つまり、パスキーがポップアップで出てこない状況は明らかにおかしいということになります。メールで届いたURLからSBI証券のページにアクセスしてログインしようとした時、パスキーが出てこなければ、それは偽サイトである可能性が高いと判断できます。ドメインを確認すれば、正規のものと異なることが分かるはずです。

パスキー認証の設定方法(7:32)

ここからは、SBI証券を例に、パスキー認証の具体的な設定方法を解説します。SBI証券のサイトでは非常に詳しく説明されていますので、それを参考にしながら進めていきましょう。

まず知っておくべきは、ログイン画面が変更されたことです。従来は公式サイトの右上にユーザーネームとパスワードを入力するフォームが表示されていましたが、これが廃止されました。代わりにログインボタンが設置され、それを押すとログイン画面に遷移する形になっています。

ログイン画面では左右に分かれて表示され、パスキーでログインするか、ユーザーネームとパスワードで従来通りログインするかを選択できます。ここで重要なのは、パスキー設定をする前に必ずログインする必要がある点ですまだパスキーを設定していない方が「パスキーでログイン」ボタンを押してもログインできません。まずはユーザーネームとログインパスワードでログインしてください。

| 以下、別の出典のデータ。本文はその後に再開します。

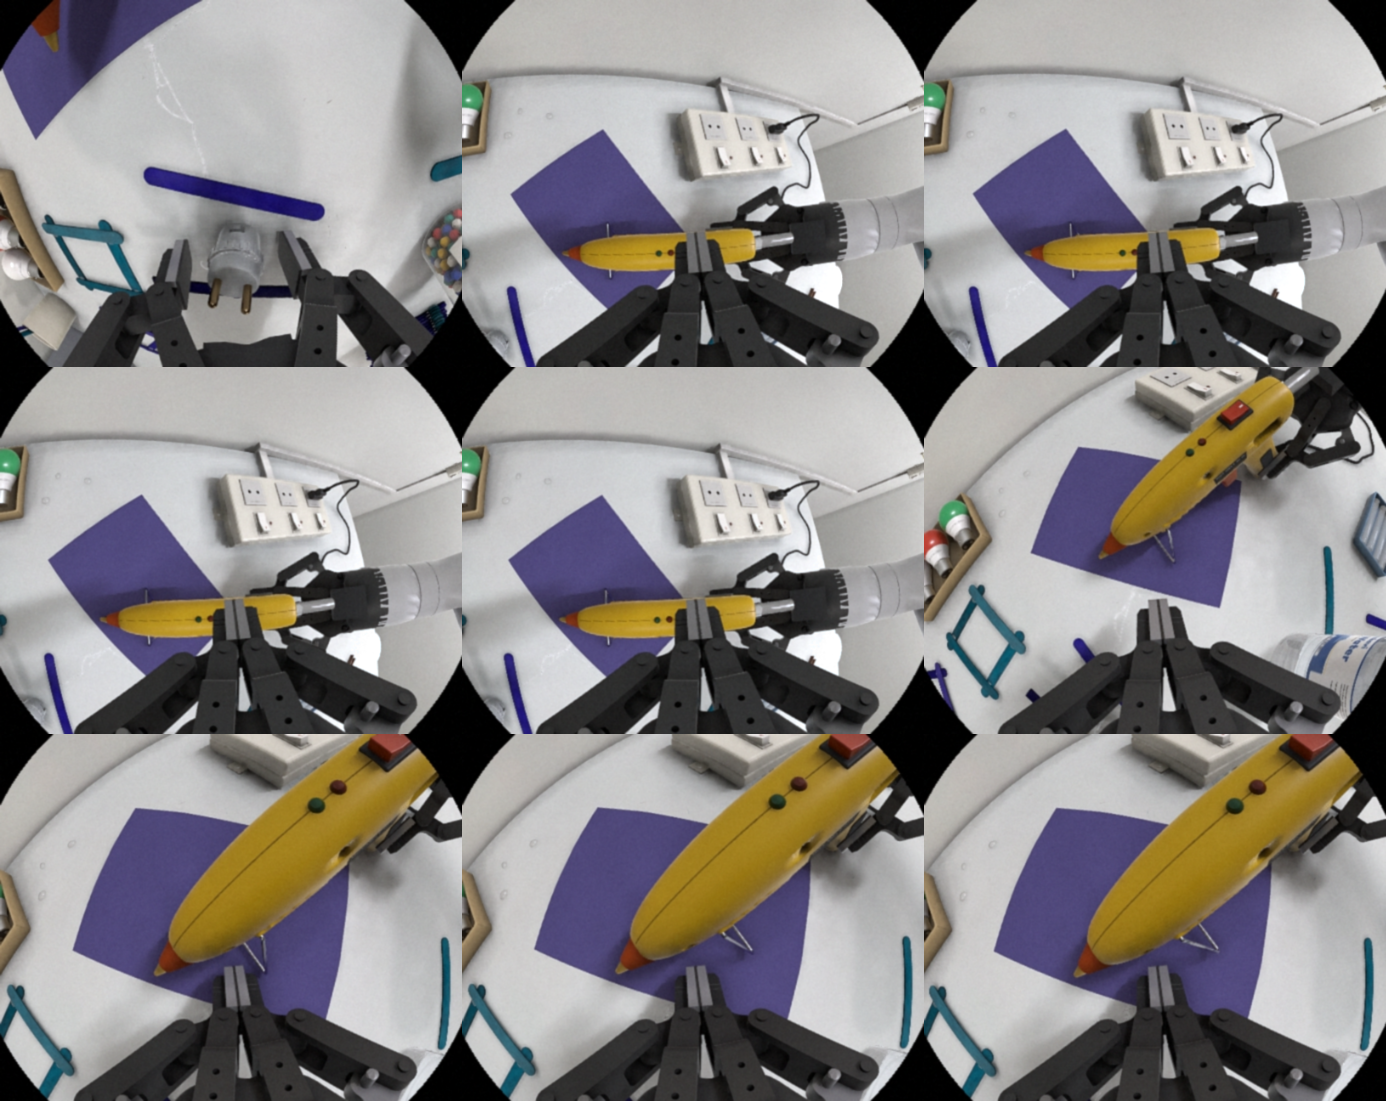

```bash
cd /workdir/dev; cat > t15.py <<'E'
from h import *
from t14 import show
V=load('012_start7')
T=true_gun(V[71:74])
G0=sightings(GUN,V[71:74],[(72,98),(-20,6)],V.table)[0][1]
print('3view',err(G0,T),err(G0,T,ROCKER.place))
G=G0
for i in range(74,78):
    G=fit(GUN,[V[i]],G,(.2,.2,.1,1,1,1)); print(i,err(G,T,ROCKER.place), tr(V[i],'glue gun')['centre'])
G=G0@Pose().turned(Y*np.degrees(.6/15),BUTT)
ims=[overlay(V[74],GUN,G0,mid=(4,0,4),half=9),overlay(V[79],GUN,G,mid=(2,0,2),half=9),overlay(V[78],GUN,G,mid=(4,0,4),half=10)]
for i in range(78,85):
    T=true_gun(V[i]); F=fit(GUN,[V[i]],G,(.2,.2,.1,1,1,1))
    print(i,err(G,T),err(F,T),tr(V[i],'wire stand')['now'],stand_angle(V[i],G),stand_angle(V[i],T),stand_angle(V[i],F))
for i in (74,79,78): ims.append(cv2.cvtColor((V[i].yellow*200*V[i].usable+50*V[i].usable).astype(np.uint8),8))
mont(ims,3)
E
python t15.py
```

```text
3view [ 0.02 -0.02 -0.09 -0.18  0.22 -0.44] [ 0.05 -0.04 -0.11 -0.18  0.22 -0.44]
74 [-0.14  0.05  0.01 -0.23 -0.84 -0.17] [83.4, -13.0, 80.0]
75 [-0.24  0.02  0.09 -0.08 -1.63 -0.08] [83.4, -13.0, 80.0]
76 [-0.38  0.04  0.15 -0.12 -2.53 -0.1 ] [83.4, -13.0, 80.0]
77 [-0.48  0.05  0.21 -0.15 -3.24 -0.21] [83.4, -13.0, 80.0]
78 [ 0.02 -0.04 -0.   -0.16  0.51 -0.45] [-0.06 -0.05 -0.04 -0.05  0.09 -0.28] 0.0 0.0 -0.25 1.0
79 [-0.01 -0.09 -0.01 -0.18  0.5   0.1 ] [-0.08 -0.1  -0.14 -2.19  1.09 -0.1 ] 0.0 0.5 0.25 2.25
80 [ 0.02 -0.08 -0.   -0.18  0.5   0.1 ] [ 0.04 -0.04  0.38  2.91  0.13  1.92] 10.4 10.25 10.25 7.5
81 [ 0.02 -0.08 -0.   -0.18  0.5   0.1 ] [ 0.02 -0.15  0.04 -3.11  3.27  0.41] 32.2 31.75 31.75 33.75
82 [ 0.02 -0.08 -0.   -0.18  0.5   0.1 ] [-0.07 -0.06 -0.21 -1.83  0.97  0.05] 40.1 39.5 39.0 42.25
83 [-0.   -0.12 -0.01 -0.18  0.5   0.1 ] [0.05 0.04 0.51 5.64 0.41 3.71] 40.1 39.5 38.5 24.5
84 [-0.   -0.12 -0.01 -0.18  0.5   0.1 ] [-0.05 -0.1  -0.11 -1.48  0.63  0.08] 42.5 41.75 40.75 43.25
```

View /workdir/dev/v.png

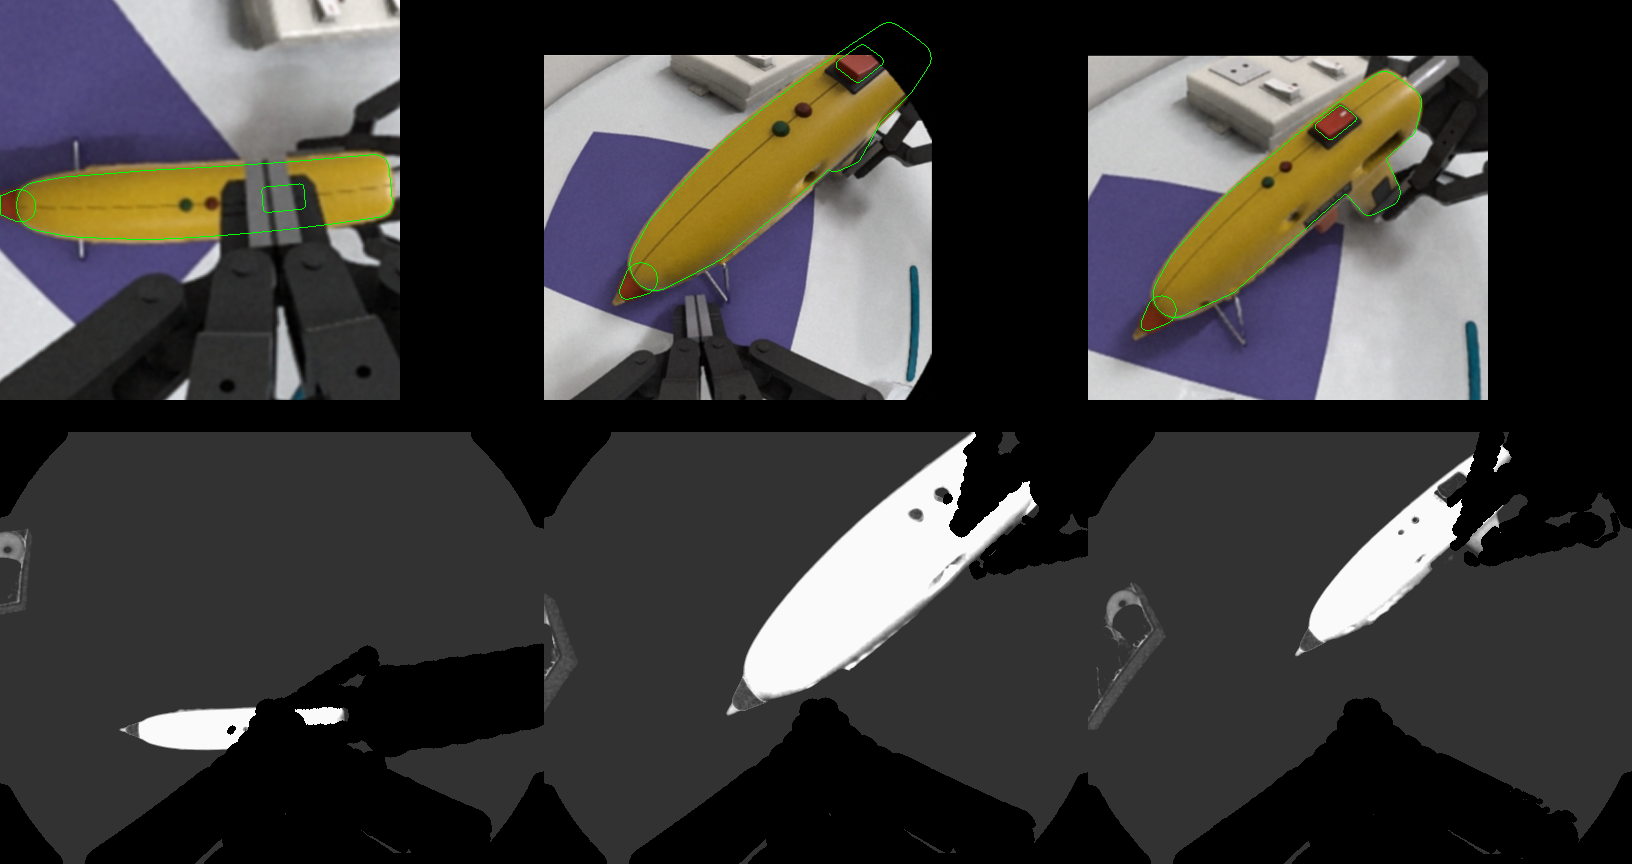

画面が変わったことで、ユーザーIDとログインパスワードが自動入力されないケースがあります。Google Chromeを使っている方はパスワードマネージャーを使えば確認できます。sbisec.co.jpというドメインで検索すると、保存されているユーザーネームとパスワードが表示されます。

パスキー設定の前提として、端末にすでにパスキーの準備ができている必要があります。ただし、スマートフォンで指紋認証や顔認証を使っていない人はほとんどいないでしょう。PCでも、PC起動時に生体認証やPINコード、パターン認証を使っている方は、基本的にすでに設定されていると考えて問題ありません。

ログイン後、画面上部のセキュリティ設定に移動します。セキュリティ関連の画面に移ると、パスキー認証が一番上にあります。変更ボタンを押してください。スマートフォンの場合、画面が右側で切れているため、スライドして変更ボタンを見つける必要があります。

パスキーの変更ボタンを押すと、「登録済みのパスキーはございません」という画面が表示されます。ここで重要なのは、取引パスワードの入力が必要になる点です。ログインパスワードではなく取引パスワードなので注意してください。

取引パスワードを入力してパスキーを設定ボタンを押すと、ページが遷移して認証コードが表示されます。この認証コードをコピーしてください。コピーが終わったら、メールボックスを確認してください。長いURLが記載されたメールが届いているはずです。

そのURLをタップすると、パスキー認証の設定画面が開きます。先ほどコピーした認証コードを入力して認証すると、端末に応じた登録画面が表示されます。画面の案内に従って本人認証を行ってください。

Windows PCの場合、Windowsセキュリティが起動し、Google Chromeに登録する形になります。ここで入力するPINコードは、このWindows PCにログインするためのパスワードです。正しいパスワードを入力すると、パスキーが保存されます。端末によっては指紋認証や顔認証を求められる場合もあります。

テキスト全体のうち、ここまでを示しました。